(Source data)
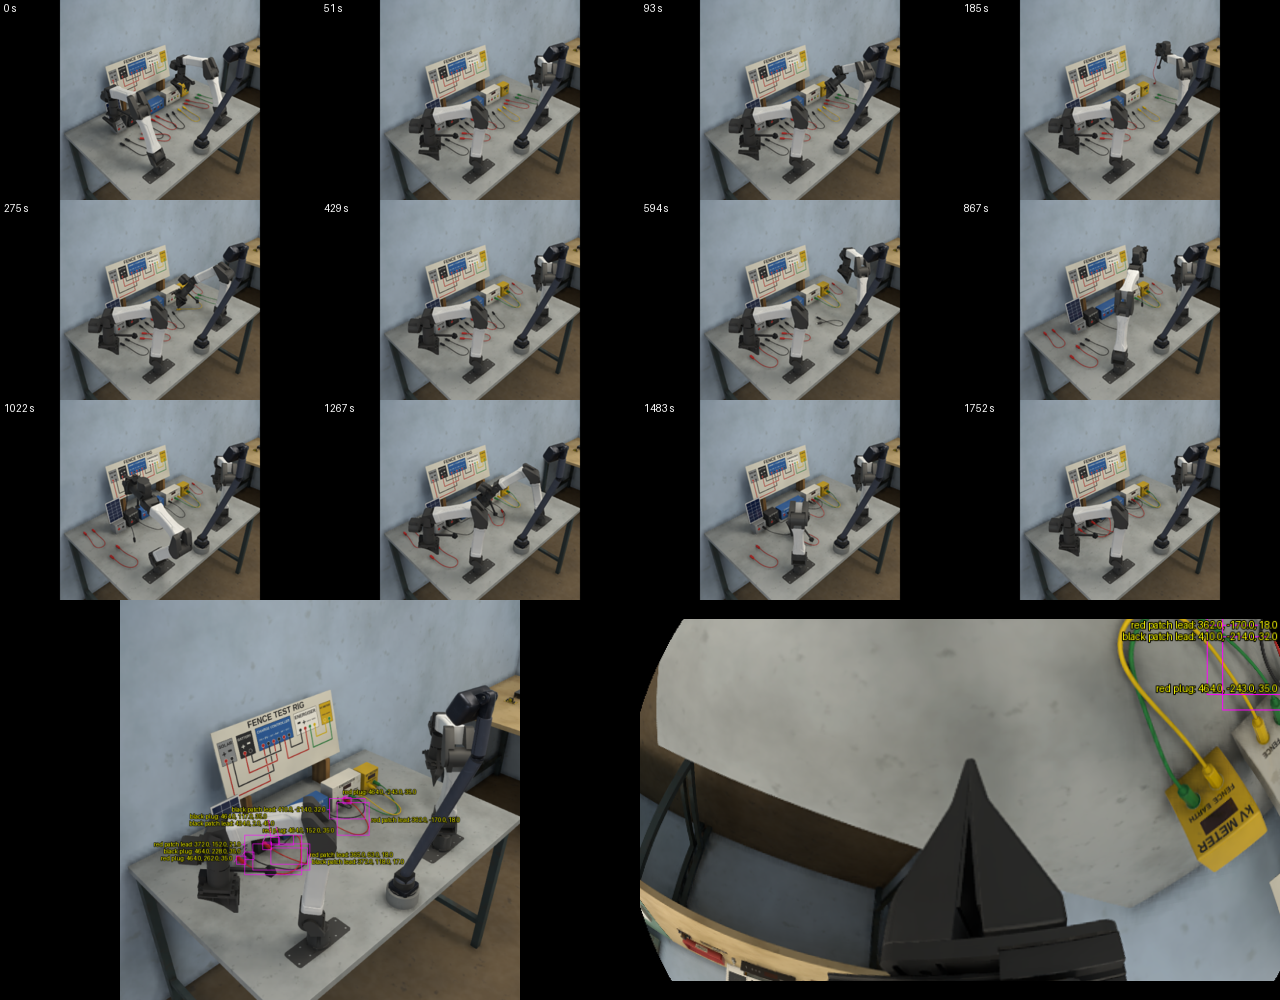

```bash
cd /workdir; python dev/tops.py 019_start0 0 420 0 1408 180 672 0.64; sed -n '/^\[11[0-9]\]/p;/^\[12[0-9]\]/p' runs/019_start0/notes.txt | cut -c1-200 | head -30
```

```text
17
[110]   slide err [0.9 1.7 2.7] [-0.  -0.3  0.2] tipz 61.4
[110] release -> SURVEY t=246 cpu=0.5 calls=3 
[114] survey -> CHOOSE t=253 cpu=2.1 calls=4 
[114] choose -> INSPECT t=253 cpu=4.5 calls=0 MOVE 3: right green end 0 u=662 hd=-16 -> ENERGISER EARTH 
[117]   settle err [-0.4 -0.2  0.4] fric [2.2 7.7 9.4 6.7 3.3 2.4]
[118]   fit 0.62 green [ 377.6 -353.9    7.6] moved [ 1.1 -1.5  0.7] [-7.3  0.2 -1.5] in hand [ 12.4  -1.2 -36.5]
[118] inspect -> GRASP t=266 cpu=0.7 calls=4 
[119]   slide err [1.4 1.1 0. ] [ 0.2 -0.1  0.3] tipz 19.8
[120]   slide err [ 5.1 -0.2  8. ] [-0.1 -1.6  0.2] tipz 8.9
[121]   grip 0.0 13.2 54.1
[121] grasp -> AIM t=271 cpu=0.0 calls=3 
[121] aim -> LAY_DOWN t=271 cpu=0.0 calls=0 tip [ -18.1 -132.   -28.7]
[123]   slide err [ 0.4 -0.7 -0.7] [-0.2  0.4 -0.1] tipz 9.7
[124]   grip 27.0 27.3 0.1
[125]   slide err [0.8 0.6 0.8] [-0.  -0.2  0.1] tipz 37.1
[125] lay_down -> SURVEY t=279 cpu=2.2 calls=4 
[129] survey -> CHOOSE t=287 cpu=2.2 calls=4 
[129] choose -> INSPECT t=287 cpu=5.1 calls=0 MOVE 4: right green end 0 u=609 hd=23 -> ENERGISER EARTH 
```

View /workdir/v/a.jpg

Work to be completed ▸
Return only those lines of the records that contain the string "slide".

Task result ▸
[110]   slide err [0.9 1.7 2.7] [-0.  -0.3  0.2] tipz 61.4
[119]   slide err [1.4 1.1 0. ] [ 0.2 -0.1  0.3] tipz 19.8
[120]   slide err [ 5.1 -0.2  8. ] [-0.1 -1.6  0.2] tipz 8.9
[123]   slide err [ 0.4 -0.7 -0.7] [-0.2  0.4 -0.1] tipz 9.7
[125]   slide err [0.8 0.6 0.8] [-0.  -0.2  0.1] tipz 37.1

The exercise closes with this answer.